Although there have been a number of partial surveys of this matchless site, many of them undertaken as part of the development approval process, it has never been the subject of a comprehensive inventory or analysis. As a result there is no generally accepted framework for understanding the various locations and cultural elements within the site. Nor has a heritage management plan been finalised. Since the decision by Malcolm Turnbull in 2007 to place the site on the National Heritage List (excluding the area set aside for the Pluto LNG expansion), the Western Australian Government has still not completed the management plan for which it is responsible. In the meantime, industrial expansion remains on the agenda (two proposals for nitrates facilities and a desalination plant are under consideration), vandalism is occurring and the few tourist visits are haphazard and unsupervised.

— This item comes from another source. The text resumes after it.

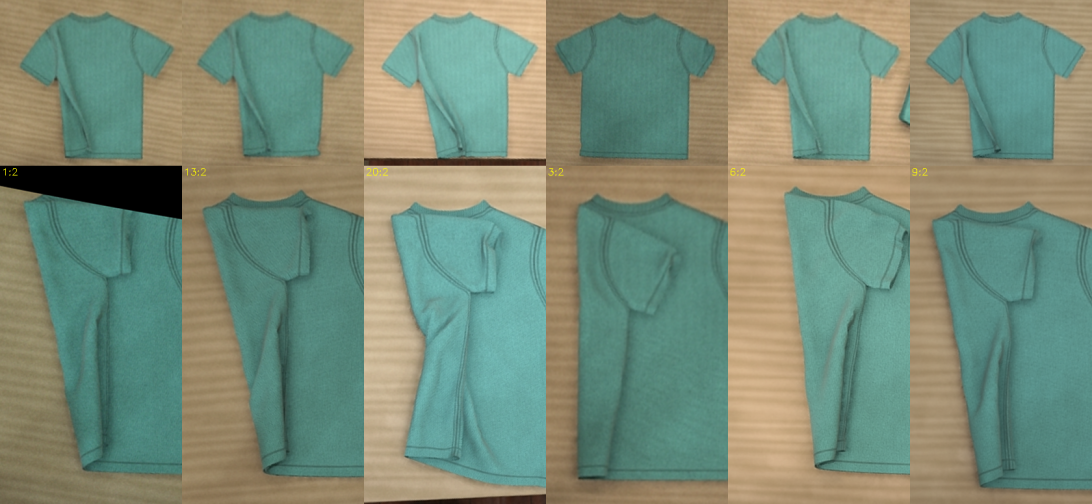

Anyone who's been paying attention to Australian public debate over the last few years can't have failed to notice that there's been a lot of talk about values. Heritage, of course, is about values - or more precisely, what we value from our past, what we are prepared to protect and conserve and to pass on to future generations. Knowledge and experience of our heritage gives meaning to our lives, inspires us and contributes to our collective sense of identity. The sites, landscapes and places which we can be galvanised to protect are, in some ways, an indication of what matters to us and what we think of ourselves. Our actions speak louder than words. As they do on the Dampier Peninsula.